From 2014 to 2018, seaborne LPG shipments rose to 108.6 million tonnes/year (tpy) from 60.7 million tpy, driven by higher exports from the US, the Middle East, and the North Sea. Of the top ten seaborne LPG exporting countries or regions in 2018, the US, the UAE, Qatar, Saudi Arabia, Iran, the North Sea, Kuwait, and Russia all established record-high LPG export volumes. Fig. 1 shows seaborne LPG exports by region over the past 5 years and highlights the growth by the US and the Middle East relative to other exporting regions.

Exports from the Middle East and the US are now outpacing those from smaller seaborne LPG exporting nations. In recent years, smaller LPG exporting countries outside the top ten exporters had 16-19% of global market share. While these smaller LPG exporters increased their exports by 31% year-over-year 2016-17, their exports declined 2% from 2017 to 2018. While the growth of US and Middle East seaborne LPG exports continued unabated in 2018, total exports from all other countries tapered off (Fig. 2). For the time being, countries that export less than 2 million tpy of seaborne LPG may face stiffening competition in their export markets.

Strong demand

This substantial increase in the availability of seaborne LPG supplies coincided with development of LPG markets that could consume it all. Petrochemical market conditions and Asian economic growth during this time were such that the LPG supply buildup resulted in a match of supply and demand. Global seaborne LPG imports increased by 18% from 2016-18, but marine shipping infrastructure and end-use LPG markets grew fast enough to absorb this additional 16.9 million tonnes of seaborne LPG supply. Demand growth for seaborne LPG imports was led by countries in the Asia Pacific, with the top five importing countries all from that region.
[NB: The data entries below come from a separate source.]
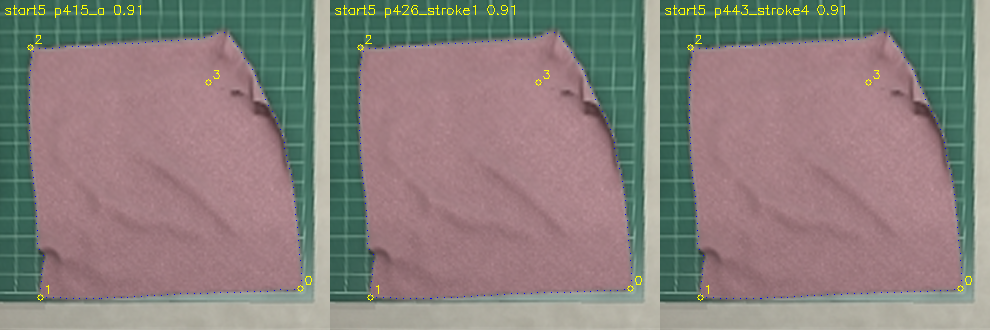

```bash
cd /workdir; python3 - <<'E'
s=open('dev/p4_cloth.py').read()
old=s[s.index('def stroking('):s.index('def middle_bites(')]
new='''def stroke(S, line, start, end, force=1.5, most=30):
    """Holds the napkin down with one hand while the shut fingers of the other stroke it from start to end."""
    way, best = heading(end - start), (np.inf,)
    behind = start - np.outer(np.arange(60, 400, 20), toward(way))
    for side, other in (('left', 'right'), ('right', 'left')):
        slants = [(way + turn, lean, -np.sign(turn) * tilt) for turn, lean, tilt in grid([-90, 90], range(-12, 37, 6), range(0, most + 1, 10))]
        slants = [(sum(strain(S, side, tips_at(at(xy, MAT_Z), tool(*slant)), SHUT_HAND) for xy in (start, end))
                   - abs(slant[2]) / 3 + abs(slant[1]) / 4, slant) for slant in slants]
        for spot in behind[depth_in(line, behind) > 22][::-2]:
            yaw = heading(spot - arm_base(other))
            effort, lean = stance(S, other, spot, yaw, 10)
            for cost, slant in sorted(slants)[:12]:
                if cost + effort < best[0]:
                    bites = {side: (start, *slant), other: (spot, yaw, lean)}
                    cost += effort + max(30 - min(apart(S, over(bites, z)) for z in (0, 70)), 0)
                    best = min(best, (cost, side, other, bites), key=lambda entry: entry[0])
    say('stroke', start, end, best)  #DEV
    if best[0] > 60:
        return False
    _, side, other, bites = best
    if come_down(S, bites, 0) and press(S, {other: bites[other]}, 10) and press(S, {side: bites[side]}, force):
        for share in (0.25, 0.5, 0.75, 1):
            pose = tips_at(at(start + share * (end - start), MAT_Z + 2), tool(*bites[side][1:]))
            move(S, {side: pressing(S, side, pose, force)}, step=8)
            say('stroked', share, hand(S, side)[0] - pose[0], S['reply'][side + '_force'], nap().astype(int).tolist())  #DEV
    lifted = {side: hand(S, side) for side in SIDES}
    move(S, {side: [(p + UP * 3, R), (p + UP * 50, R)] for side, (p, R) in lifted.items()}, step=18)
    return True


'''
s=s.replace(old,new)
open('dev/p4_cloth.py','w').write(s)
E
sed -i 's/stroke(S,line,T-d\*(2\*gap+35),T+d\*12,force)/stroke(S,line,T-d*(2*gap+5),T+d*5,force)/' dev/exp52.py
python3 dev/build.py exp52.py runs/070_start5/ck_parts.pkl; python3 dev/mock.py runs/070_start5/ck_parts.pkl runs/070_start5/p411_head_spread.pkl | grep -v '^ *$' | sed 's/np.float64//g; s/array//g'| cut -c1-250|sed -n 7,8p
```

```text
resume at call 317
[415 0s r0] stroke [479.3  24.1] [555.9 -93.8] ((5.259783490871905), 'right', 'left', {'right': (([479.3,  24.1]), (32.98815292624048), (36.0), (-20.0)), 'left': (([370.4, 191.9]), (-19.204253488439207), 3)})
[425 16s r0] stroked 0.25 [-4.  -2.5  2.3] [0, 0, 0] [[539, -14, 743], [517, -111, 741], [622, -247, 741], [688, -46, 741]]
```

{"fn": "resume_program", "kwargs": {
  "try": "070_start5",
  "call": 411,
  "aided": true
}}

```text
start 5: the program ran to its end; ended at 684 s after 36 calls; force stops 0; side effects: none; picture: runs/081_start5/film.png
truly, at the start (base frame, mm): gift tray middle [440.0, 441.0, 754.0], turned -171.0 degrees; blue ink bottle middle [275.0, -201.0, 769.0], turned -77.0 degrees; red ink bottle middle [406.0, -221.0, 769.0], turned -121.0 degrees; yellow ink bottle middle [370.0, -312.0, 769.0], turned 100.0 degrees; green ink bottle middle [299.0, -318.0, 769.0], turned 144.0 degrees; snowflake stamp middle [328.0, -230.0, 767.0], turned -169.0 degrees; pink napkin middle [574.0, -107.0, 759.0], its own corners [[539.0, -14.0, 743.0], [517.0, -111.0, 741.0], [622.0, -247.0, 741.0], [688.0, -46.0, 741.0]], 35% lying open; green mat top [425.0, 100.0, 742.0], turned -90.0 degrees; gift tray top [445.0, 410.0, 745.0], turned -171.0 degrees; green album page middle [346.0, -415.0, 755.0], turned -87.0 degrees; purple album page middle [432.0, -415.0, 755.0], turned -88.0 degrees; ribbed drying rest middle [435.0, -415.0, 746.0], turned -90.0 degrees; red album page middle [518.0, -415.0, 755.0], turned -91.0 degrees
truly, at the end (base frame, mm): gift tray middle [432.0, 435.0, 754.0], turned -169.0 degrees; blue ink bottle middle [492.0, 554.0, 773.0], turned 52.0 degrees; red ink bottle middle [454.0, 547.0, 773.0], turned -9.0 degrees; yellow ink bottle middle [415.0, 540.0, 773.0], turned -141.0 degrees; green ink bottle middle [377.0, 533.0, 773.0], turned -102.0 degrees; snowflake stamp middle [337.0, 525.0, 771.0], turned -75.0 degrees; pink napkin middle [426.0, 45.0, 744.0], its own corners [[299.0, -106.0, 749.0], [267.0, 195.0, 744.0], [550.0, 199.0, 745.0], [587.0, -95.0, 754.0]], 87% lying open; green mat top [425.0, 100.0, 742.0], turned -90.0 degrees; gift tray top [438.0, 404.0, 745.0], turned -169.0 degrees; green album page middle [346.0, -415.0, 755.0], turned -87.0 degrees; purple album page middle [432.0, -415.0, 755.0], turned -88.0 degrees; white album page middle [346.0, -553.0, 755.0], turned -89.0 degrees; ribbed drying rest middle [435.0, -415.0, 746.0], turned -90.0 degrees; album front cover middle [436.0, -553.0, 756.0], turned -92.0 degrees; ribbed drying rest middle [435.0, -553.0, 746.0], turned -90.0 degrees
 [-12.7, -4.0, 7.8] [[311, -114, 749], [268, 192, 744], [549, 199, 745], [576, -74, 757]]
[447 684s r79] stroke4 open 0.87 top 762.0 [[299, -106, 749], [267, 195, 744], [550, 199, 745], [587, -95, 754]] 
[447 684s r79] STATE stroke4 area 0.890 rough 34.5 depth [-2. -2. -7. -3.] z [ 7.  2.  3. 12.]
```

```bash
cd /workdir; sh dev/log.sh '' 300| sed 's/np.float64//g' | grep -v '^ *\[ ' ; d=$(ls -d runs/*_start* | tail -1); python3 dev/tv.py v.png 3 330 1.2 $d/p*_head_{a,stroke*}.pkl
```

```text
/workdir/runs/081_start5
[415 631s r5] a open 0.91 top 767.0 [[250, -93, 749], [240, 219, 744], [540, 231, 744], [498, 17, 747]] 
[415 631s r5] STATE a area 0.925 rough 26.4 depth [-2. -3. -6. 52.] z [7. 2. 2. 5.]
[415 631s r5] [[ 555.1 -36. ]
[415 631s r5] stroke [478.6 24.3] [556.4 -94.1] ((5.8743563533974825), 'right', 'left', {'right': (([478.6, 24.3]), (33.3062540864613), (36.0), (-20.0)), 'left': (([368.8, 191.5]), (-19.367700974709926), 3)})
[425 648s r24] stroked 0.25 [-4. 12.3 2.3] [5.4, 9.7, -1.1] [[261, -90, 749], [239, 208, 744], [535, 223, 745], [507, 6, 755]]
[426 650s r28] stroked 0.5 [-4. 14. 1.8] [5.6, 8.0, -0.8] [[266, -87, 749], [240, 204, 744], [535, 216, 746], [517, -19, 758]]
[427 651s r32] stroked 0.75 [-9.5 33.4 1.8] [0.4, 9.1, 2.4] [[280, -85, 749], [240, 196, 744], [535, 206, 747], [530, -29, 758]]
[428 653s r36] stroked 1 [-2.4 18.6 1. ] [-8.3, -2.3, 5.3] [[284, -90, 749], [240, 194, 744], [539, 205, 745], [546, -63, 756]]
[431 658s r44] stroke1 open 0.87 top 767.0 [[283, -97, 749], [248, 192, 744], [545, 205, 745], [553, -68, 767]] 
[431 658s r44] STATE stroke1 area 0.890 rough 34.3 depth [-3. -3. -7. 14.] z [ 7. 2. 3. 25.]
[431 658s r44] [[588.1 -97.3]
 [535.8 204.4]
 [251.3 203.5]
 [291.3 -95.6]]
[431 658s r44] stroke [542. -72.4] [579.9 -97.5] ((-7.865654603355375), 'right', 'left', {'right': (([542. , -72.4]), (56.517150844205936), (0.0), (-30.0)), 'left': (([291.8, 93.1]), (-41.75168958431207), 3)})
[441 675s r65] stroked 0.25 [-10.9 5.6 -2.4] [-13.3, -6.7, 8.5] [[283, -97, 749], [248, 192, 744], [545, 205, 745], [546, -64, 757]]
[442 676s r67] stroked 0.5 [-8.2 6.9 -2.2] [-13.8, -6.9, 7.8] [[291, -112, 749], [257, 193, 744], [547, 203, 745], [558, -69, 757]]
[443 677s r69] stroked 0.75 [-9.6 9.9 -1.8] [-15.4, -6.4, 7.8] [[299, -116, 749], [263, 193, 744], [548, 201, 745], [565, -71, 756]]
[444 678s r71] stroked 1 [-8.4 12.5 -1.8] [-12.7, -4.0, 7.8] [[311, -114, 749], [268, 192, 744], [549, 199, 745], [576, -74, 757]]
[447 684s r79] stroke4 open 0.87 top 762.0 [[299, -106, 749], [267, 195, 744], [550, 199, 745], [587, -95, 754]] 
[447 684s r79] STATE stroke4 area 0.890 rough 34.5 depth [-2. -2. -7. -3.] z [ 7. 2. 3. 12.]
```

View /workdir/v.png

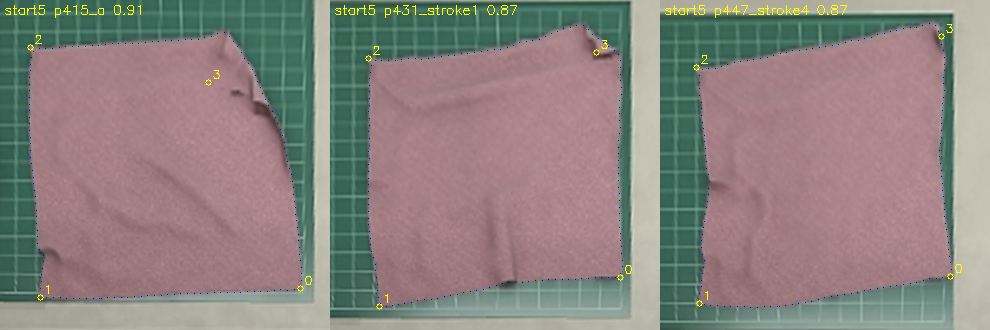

Of the top ten seaborne LPG importers in 2018, the most dramatic growth in LPG demand 2016-18 took place in India, Indonesia, and Mexico, each country experiencing more than 30% growth in seaborne LPG imports. While Asia has been the largest importing region by volume, the fastest growing region by rate of growth for LPG imports in 2018 was Europe, with a year-on-year increase of 17% compared with 8% for Asia. The top twenty largest seaborne LPG importing countries in 2018, representing 82% of the global LPG market, have generally exhibited strong growth in recent years, as illustrated by their respective regions (Fig. 3).

The only countries among the top twenty seaborne LPG importers that appear to be on a sustained imports decline are Brazil, largely due to increased domestic supply, and Sweden, partly attributable to changes to its petrochemical feedstock slate. LPG importing countries outside the top twenty, however, may also be decelerating their demand for seaborne LPG. After witnessing a 23% jump in LPG imports in 2017, these countries experienced just a 2% year-on-year increase in demand in 2018 as their economies slowed in general. While individually demand from each of the countries in this second tier of seaborne LPG importers is not large, collectively it is comparable to that of the largest seaborne LPG importer, China. Fig. 4 shows the flat demand for seaborne LPG imports from the smaller importing countries.

US influence

With the US increasing its seaborne LPG exports ten-fold since 2009, global LPG trade patterns have been redrawn, presenting the opportunity for traditional buyers in the international market to procure LPG from a secure supply source. Shortly after 2010, the US began shipping more LPG to markets most proximate to its export terminals, resulting in fewer deliveries to the Caribbean and Latin American markets from suppliers across the Atlantic. At the same time, some Latin American and Caribbean LPG suppliers were also increasing deliveries into the region, driven by either increased domestic production or re-export opportunities of US product. As a result, despite the growth in LPG volumes from the US, it could not increase its direct seaborne export market share in Latin America and the Caribbean as rising demand was also met by increased seaborne supplies from other nearby countries. During 2014-18, US exports into this region represented almost 100% of all seaborne LPG imports from regions outside of Latin America and the Caribbean (Fig. 5).

With LPG markets in the Americas reaching import saturation, US exports also began crossing the Atlantic with greater frequency. Southern Europe, in particular, experienced a marked increase in LPG shipments from the US.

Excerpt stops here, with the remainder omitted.